The flow and heat transfer fields of a nanofluid within V-shaped cavity are analyzed using the incompressible smoothed particle hydrodynamic (ISPH) scheme. Novel studies on a nanofluid-occupied V-shaped cavity with a partial layer heterogeneous porous medium were conducted. The bottom and top corners of the V-shaped enclosure have isothermal conditions while the remaining boundaries are considered adiabatic. Lengths of the heated and cold parts are assumed to be variables. The flow domain is filled with a partial layer porous medium.
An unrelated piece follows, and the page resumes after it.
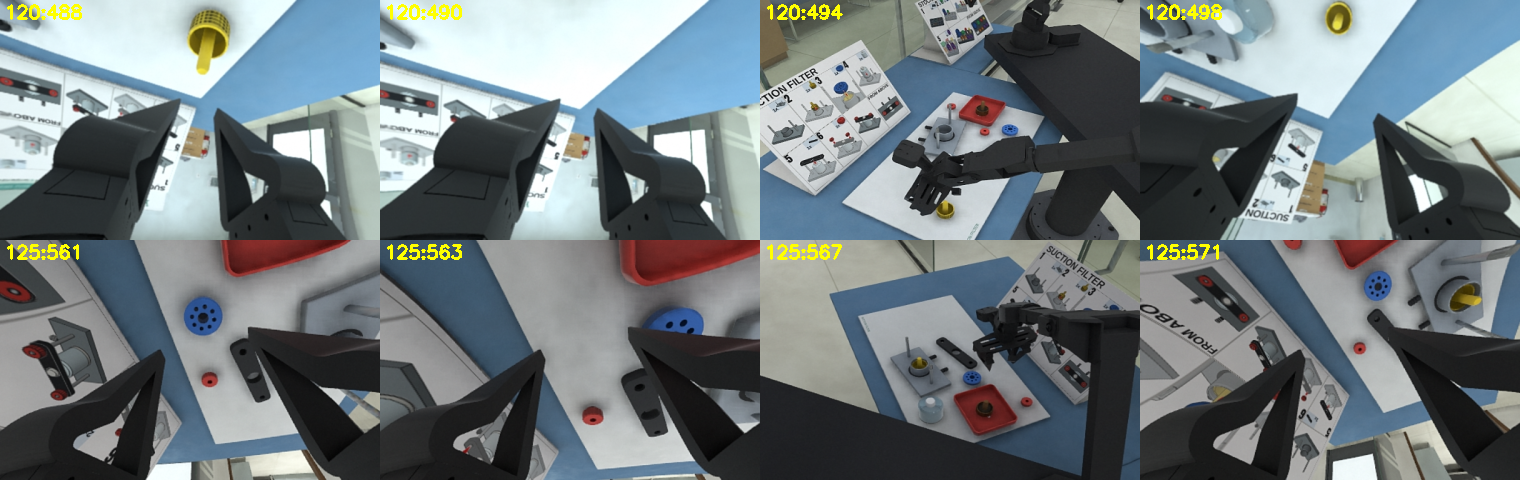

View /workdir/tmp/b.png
Three levels of the porous medium are taken into account, namely, horizontal heterogeneous, vertical heterogeneous and homogeneous porous media. Impacts of the wide ranges of the hot–cold partitions lengths $L_p$ ($0.2\le L_p\le 1.5)$, the nanoparticles volume fraction ($0\%\le \varphi \le 5\%)$, the Darcy number (${10}^{-2}\le Da\le {10}^{-5}$) and the Rayleigh number (${10}^3\le Ra\le {10}^5$) on the features of the temperature and nanofluid flow are examined. The main outcomes disclosed that the average Nusselt number takes its maximum in case of the horizontal heterogeneous porous medium while the homogeneous porous medium case gives the lowest rate of the heat transfer. Therefore, for V-shaped cavity, the horizontal heterogeneous porous medium considers the best case of porous media. An augmentation on Rayleigh number rises the buoyancy force and accordingly the convective transport is enhanced. Further, the convective flow is enhanced as the hot–cold partitions lengths increase, regardless the porous case.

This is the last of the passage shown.